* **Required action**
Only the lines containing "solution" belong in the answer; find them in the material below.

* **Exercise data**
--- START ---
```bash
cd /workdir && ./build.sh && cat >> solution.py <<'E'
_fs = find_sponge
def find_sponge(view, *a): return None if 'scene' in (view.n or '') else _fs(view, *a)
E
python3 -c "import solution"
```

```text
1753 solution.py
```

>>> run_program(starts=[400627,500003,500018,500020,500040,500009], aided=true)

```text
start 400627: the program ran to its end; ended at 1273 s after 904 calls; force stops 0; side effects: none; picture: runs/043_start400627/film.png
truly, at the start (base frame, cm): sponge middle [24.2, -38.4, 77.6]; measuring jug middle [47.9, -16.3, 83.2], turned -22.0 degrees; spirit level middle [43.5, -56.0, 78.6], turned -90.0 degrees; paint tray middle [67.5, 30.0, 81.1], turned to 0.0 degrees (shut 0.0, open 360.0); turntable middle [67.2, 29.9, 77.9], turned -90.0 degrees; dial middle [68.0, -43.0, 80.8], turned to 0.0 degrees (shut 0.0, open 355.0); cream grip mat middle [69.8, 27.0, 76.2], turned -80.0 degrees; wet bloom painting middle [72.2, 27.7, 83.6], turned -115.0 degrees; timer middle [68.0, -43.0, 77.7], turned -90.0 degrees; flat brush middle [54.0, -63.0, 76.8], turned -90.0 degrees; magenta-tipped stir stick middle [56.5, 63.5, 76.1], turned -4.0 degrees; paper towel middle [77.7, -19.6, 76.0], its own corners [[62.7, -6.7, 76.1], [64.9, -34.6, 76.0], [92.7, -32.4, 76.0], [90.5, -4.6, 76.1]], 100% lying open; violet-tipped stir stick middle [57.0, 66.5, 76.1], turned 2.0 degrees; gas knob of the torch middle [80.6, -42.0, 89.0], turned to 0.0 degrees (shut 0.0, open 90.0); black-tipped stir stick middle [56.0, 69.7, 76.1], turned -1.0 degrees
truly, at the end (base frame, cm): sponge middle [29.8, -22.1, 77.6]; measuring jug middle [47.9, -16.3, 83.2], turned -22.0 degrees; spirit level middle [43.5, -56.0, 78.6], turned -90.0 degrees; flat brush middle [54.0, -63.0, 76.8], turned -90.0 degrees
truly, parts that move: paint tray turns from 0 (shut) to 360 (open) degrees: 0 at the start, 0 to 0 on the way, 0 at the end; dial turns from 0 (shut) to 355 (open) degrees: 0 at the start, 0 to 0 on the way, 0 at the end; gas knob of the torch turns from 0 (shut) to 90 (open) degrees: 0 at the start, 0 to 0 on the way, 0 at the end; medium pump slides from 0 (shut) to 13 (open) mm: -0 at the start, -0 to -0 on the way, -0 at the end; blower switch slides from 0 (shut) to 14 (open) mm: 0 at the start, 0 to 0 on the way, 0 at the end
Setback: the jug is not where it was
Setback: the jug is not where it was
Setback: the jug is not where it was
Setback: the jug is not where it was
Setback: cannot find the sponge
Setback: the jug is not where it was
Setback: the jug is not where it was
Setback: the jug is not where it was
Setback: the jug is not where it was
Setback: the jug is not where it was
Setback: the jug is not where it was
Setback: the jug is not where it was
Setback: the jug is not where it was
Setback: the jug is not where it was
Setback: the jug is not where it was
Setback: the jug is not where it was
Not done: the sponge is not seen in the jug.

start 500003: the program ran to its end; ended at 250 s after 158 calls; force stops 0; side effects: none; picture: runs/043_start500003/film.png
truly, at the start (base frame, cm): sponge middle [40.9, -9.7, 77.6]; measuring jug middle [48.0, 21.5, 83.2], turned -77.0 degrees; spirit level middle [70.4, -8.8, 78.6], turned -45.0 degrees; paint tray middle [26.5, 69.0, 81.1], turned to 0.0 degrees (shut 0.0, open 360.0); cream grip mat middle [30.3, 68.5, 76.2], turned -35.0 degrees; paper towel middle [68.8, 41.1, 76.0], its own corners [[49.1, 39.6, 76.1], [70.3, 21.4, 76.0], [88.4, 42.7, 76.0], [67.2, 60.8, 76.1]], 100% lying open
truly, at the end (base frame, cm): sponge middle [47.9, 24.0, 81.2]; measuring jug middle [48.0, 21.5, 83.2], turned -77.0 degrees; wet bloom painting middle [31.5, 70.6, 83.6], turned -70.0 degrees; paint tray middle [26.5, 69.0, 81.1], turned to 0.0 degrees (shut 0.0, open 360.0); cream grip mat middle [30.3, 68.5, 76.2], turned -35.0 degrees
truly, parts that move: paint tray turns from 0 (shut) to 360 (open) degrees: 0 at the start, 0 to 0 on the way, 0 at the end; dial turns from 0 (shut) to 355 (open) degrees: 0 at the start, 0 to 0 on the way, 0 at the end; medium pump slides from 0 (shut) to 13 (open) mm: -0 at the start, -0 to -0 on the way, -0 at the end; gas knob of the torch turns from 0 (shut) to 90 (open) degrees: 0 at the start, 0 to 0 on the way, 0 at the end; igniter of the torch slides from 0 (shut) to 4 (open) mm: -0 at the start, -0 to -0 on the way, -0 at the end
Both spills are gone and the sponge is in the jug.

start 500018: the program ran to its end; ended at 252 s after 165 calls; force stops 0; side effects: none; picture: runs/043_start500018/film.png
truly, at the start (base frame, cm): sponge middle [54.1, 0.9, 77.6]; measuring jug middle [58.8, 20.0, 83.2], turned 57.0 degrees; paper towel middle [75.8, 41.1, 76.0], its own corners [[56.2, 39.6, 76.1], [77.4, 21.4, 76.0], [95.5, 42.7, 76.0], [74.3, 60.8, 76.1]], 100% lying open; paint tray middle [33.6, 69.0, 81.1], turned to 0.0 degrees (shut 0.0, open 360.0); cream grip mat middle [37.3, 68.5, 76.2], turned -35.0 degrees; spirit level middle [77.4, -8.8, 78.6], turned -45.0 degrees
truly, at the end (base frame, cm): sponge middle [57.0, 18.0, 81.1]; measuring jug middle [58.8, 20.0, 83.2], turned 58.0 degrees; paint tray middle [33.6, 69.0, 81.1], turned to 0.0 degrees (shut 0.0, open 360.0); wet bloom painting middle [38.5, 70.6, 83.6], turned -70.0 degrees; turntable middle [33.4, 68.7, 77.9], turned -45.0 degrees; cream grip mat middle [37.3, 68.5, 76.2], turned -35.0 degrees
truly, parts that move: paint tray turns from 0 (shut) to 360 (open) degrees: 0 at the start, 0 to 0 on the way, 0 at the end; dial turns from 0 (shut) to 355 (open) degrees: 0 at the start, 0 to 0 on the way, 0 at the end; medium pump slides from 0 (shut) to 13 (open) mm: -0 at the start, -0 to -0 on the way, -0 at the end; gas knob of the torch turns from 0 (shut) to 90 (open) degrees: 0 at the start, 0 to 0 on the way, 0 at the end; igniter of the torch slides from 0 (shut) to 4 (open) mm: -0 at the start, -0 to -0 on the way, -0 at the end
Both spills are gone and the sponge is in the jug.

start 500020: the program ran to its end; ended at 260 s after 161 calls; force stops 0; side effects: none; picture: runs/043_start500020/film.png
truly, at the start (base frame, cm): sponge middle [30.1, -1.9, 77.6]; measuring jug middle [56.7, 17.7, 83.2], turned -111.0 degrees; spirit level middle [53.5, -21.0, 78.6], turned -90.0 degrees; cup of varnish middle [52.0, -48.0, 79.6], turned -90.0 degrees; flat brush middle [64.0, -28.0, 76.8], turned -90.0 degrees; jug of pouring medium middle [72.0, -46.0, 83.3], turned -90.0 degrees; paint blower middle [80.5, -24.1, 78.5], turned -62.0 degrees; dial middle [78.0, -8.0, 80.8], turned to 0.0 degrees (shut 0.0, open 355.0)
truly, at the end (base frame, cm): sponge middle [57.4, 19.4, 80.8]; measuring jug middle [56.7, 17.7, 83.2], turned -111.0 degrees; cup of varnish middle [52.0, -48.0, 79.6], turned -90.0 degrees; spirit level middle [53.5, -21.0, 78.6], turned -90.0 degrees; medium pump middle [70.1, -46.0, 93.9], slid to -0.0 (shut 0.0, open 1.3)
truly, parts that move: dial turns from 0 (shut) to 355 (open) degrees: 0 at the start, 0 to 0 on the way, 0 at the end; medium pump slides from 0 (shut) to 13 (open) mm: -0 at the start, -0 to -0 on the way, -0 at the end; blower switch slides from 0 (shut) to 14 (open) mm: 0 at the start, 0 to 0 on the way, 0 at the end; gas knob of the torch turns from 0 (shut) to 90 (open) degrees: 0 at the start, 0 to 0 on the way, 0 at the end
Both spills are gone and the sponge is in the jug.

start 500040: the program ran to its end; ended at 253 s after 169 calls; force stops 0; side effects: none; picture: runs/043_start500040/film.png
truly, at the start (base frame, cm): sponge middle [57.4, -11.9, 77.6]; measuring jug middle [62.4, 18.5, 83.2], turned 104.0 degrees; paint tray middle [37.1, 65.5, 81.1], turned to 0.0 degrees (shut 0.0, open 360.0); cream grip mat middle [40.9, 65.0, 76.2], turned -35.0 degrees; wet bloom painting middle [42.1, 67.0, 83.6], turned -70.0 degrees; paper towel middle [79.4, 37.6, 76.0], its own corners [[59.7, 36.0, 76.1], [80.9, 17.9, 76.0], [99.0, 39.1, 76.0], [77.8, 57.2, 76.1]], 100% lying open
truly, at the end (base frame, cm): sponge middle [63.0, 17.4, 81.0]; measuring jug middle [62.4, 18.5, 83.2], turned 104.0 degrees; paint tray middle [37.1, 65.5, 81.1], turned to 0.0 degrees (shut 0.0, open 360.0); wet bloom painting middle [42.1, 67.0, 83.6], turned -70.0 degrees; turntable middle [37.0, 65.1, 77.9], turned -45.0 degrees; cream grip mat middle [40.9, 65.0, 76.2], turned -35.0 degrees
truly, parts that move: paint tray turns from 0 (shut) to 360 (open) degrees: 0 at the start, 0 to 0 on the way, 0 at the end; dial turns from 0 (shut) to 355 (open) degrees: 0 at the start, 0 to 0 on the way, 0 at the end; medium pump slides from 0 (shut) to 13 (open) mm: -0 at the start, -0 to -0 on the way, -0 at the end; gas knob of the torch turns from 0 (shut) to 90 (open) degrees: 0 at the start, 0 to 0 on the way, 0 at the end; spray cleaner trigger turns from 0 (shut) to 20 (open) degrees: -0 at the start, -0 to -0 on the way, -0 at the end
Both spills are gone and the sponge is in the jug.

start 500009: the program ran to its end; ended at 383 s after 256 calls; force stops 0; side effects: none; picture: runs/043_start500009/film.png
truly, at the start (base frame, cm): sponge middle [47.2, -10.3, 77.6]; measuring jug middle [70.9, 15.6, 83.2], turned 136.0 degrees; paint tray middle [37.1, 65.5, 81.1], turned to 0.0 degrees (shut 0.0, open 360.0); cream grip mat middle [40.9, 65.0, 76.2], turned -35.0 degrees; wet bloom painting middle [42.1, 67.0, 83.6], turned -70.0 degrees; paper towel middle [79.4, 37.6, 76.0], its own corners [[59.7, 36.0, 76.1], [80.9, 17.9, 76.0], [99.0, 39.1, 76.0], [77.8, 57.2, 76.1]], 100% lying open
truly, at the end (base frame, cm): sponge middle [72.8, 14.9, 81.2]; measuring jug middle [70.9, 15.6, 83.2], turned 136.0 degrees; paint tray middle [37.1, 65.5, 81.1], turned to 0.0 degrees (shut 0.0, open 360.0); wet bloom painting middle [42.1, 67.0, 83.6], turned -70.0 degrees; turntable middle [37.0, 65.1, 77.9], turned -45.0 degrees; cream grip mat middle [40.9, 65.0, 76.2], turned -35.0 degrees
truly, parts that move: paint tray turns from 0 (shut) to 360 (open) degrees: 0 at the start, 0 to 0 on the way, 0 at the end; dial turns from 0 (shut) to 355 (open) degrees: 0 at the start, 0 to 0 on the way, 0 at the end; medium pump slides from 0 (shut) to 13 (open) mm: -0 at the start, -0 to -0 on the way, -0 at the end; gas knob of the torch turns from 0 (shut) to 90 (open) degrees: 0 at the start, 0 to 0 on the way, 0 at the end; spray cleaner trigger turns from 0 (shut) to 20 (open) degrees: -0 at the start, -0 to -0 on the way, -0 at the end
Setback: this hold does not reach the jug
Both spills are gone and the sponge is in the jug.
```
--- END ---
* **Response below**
cd /workdir && ./build.sh && cat >> solution.py <<'E'
python3 -c "import solution"
1753 solution.py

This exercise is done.